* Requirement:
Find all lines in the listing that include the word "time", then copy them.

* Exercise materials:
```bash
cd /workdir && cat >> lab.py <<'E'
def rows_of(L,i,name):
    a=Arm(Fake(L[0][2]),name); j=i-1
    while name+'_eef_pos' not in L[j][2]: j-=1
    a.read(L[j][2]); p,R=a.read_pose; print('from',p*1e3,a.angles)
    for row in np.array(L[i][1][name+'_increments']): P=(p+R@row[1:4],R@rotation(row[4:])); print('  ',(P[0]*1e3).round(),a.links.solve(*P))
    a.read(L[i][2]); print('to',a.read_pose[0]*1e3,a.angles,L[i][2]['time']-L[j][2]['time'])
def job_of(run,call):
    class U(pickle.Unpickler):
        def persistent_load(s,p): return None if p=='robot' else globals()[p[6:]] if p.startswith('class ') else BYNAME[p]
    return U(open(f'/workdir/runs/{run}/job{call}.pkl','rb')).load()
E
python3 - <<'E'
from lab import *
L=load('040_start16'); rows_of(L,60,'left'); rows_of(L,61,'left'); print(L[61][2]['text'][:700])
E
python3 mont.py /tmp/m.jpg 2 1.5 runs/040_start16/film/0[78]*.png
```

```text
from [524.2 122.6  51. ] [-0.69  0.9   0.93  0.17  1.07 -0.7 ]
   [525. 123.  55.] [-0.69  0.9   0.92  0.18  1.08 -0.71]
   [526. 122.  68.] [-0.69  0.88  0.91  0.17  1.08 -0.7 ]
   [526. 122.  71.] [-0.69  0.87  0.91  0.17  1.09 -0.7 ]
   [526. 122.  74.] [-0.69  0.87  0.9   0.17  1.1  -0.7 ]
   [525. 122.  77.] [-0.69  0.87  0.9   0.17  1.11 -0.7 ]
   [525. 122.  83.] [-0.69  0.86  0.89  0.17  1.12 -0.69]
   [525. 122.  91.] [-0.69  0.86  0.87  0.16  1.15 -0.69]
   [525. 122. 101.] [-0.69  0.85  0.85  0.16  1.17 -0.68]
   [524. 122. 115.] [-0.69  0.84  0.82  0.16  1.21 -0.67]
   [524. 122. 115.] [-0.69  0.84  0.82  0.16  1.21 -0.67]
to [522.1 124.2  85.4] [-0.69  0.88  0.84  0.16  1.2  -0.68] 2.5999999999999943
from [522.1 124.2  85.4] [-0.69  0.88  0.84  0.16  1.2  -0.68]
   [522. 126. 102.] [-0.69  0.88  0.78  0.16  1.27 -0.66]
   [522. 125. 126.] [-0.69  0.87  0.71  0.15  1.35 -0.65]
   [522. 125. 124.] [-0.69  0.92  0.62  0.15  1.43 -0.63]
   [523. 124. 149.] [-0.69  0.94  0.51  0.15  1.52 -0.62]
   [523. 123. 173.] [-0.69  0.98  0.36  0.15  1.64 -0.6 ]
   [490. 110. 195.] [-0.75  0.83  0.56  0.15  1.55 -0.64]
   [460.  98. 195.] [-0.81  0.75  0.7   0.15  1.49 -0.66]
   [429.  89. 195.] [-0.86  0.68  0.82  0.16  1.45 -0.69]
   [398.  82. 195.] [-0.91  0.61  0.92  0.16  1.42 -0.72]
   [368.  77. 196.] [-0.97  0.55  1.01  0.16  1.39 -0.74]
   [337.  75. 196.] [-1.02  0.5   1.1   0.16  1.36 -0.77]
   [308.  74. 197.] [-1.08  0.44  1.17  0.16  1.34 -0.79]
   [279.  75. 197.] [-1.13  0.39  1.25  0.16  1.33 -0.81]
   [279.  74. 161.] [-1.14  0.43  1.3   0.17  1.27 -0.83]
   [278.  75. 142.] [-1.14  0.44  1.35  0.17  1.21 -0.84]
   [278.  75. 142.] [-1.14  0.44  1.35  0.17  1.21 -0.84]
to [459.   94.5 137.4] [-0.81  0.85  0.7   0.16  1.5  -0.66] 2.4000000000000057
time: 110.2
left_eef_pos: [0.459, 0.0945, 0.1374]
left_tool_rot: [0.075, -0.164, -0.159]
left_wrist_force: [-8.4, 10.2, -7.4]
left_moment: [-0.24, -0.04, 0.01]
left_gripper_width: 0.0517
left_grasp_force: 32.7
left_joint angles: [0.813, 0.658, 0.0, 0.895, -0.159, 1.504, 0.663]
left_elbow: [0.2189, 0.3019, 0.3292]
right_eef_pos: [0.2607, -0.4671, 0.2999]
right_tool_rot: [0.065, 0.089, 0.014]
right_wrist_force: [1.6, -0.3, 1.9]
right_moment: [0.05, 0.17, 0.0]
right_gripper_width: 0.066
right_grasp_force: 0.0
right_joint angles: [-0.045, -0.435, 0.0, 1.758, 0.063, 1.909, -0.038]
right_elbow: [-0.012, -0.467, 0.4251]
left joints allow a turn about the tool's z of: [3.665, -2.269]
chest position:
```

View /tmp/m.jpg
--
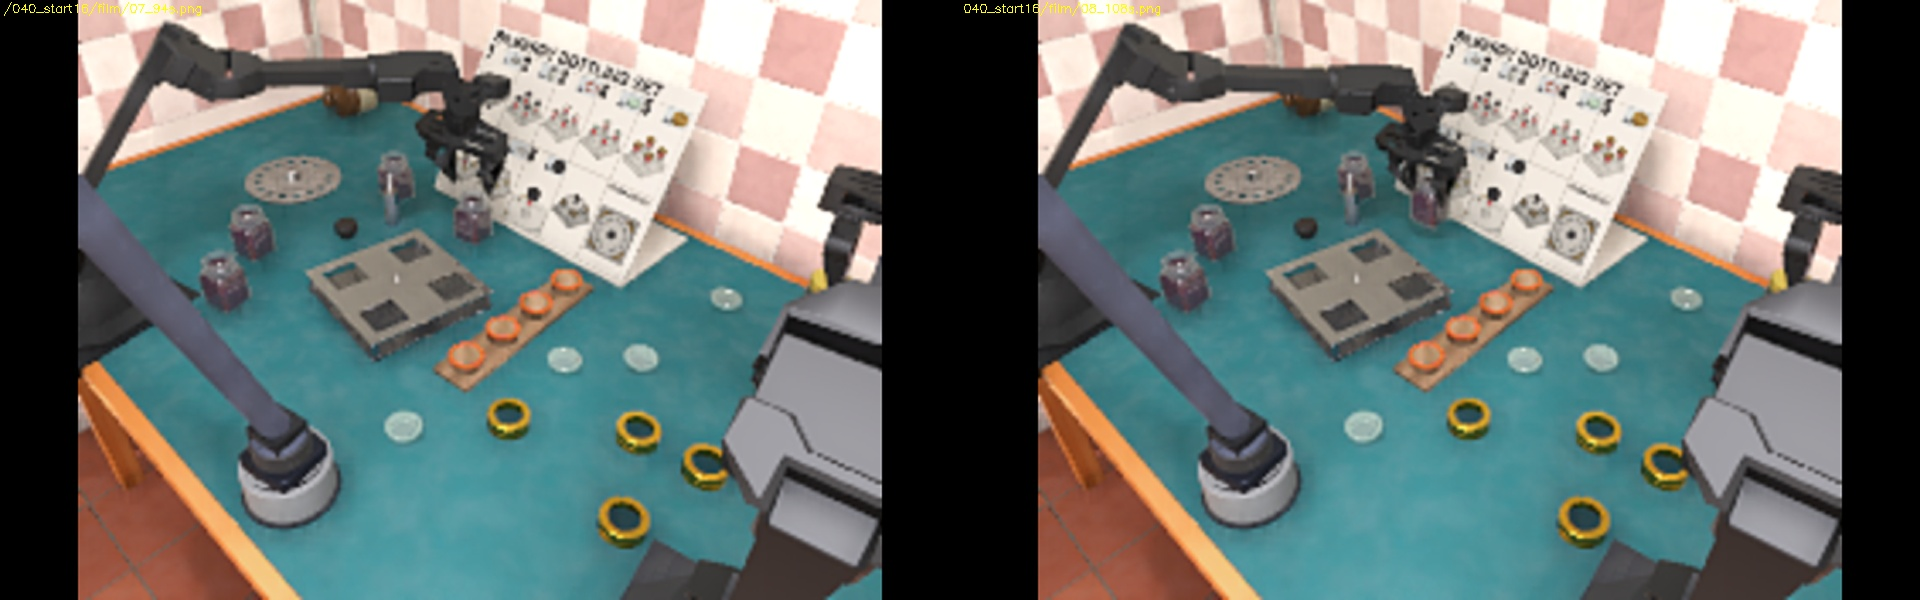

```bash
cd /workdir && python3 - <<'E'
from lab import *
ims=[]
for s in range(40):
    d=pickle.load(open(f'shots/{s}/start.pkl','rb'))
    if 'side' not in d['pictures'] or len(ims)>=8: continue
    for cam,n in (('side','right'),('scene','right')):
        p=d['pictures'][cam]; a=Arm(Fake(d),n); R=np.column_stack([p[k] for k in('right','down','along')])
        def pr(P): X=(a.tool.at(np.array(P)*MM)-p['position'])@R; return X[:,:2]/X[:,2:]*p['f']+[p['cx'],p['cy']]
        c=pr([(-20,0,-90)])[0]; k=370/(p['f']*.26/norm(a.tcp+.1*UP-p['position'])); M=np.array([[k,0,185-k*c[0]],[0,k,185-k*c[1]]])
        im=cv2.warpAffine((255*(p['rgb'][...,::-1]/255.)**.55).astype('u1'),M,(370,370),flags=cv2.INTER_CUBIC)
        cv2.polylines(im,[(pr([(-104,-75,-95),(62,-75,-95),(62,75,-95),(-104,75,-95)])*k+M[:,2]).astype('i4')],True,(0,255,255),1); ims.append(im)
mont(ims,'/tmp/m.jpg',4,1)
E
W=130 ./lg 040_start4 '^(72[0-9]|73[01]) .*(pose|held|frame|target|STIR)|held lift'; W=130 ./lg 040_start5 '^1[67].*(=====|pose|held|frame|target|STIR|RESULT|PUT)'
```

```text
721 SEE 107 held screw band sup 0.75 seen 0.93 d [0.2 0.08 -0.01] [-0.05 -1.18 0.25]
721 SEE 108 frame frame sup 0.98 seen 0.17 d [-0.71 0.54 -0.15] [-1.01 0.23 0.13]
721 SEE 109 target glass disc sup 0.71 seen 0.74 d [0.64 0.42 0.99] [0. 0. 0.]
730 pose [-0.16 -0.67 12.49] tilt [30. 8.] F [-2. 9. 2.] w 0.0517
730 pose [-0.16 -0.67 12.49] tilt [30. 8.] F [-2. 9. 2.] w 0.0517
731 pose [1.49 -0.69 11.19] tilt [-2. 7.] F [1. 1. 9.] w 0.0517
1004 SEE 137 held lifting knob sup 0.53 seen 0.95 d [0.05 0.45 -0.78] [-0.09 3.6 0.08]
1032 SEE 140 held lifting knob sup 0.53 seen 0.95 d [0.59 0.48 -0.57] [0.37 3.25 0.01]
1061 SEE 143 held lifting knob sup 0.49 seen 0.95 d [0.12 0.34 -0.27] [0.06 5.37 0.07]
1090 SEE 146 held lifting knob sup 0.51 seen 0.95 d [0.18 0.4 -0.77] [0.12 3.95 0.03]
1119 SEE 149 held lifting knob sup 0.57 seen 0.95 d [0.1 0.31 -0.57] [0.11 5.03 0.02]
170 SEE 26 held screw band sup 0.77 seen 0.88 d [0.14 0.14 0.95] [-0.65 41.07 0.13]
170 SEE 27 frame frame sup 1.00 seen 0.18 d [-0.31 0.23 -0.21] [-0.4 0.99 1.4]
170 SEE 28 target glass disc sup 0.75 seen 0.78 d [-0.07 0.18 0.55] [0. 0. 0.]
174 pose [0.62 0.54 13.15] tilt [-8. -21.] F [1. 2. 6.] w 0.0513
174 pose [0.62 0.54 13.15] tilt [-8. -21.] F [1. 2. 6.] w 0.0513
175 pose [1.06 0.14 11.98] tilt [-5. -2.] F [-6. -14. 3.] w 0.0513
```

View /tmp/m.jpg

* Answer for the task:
    a.read(L[i][2]); print('to',a.read_pose[0]*1e3,a.angles,L[i][2]['time']-L[j][2]['time'])
time: 110.2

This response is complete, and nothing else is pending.